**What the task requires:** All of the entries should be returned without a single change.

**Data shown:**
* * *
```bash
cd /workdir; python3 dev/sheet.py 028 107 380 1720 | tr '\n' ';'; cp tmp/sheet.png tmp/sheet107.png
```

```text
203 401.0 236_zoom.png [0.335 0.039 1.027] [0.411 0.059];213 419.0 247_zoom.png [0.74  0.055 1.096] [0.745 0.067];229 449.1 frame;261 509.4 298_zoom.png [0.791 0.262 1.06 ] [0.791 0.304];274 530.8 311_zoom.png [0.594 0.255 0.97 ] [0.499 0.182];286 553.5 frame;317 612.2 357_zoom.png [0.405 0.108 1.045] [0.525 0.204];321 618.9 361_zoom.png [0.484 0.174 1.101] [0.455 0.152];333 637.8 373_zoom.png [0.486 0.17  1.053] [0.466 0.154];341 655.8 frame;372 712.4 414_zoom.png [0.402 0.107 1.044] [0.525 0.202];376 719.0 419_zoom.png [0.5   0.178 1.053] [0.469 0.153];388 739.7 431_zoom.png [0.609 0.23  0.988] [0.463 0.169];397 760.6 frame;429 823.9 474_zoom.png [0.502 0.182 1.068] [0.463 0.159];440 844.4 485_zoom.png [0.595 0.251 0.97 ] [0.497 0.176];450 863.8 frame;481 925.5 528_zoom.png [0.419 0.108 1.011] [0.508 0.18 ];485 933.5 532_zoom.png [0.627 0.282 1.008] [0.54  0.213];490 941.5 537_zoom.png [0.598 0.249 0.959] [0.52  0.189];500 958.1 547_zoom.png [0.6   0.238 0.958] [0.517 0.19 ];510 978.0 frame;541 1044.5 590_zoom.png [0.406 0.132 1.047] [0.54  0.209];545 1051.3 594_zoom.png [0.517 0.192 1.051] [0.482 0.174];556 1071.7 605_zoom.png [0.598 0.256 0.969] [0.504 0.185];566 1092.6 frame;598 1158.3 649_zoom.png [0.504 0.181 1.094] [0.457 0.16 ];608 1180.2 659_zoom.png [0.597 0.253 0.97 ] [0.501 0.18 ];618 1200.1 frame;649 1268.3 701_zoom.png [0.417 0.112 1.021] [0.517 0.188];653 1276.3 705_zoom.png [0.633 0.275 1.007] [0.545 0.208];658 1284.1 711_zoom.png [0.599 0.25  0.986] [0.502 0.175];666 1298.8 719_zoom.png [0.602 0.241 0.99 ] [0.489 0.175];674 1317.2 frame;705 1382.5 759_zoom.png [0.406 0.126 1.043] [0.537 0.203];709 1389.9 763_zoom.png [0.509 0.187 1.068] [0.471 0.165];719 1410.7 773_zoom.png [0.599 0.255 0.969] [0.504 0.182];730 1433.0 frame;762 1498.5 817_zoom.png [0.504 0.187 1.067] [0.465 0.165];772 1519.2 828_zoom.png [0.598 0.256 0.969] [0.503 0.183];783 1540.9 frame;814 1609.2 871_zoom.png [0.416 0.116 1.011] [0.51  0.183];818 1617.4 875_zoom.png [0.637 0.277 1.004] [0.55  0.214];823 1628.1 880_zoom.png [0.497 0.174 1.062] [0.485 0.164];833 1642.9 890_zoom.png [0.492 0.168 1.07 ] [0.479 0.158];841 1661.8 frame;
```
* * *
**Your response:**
```bash
cd /workdir; python3 dev/sheet.py 028 107 380 1720 | tr '\n' ';'; cp tmp/sheet.png tmp/sheet107.png
```

```text
203 401.0 236_zoom.png [0.335 0.039 1.027] [0.411 0.059];213 419.0 247_zoom.png [0.74  0.055 1.096] [0.745 0.067];229 449.1 frame;261 509.4 298_zoom.png [0.791 0.262 1.06 ] [0.791 0.304];274 530.8 311_zoom.png [0.594 0.255 0.97 ] [0.499 0.182];286 553.5 frame;317 612.2 357_zoom.png [0.405 0.108 1.045] [0.525 0.204];321 618.9 361_zoom.png [0.484 0.174 1.101] [0.455 0.152];333 637.8 373_zoom.png [0.486 0.17  1.053] [0.466 0.154];341 655.8 frame;372 712.4 414_zoom.png [0.402 0.107 1.044] [0.525 0.202];376 719.0 419_zoom.png [0.5   0.178 1.053] [0.469 0.153];388 739.7 431_zoom.png [0.609 0.23  0.988] [0.463 0.169];397 760.6 frame;429 823.9 474_zoom.png [0.502 0.182 1.068] [0.463 0.159];440 844.4 485_zoom.png [0.595 0.251 0.97 ] [0.497 0.176];450 863.8 frame;481 925.5 528_zoom.png [0.419 0.108 1.011] [0.508 0.18 ];485 933.5 532_zoom.png [0.627 0.282 1.008] [0.54  0.213];490 941.5 537_zoom.png [0.598 0.249 0.959] [0.52  0.189];500 958.1 547_zoom.png [0.6   0.238 0.958] [0.517 0.19 ];510 978.0 frame;541 1044.5 590_zoom.png [0.406 0.132 1.047] [0.54  0.209];545 1051.3 594_zoom.png [0.517 0.192 1.051] [0.482 0.174];556 1071.7 605_zoom.png [0.598 0.256 0.969] [0.504 0.185];566 1092.6 frame;598 1158.3 649_zoom.png [0.504 0.181 1.094] [0.457 0.16 ];608 1180.2 659_zoom.png [0.597 0.253 0.97 ] [0.501 0.18 ];618 1200.1 frame;649 1268.3 701_zoom.png [0.417 0.112 1.021] [0.517 0.188];653 1276.3 705_zoom.png [0.633 0.275 1.007] [0.545 0.208];658 1284.1 711_zoom.png [0.599 0.25  0.986] [0.502 0.175];666 1298.8 719_zoom.png [0.602 0.241 0.99 ] [0.489 0.175];674 1317.2 frame;705 1382.5 759_zoom.png [0.406 0.126 1.043] [0.537 0.203];709 1389.9 763_zoom.png [0.509 0.187 1.068] [0.471 0.165];719 1410.7 773_zoom.png [0.599 0.255 0.969] [0.504 0.182];730 1433.0 frame;762 1498.5 817_zoom.png [0.504 0.187 1.067] [0.465 0.165];772 1519.2 828_zoom.png [0.598 0.256 0.969] [0.503 0.183];783 1540.9 frame;814 1609.2 871_zoom.png [0.416 0.116 1.011] [0.51  0.183];818 1617.4 875_zoom.png [0.637 0.277 1.004] [0.55  0.214];823 1628.1 880_zoom.png [0.497 0.174 1.062] [0.485 0.164];833 1642.9 890_zoom.png [0.492 0.168 1.07 ] [0.479 0.158];841 1661.8 frame;
```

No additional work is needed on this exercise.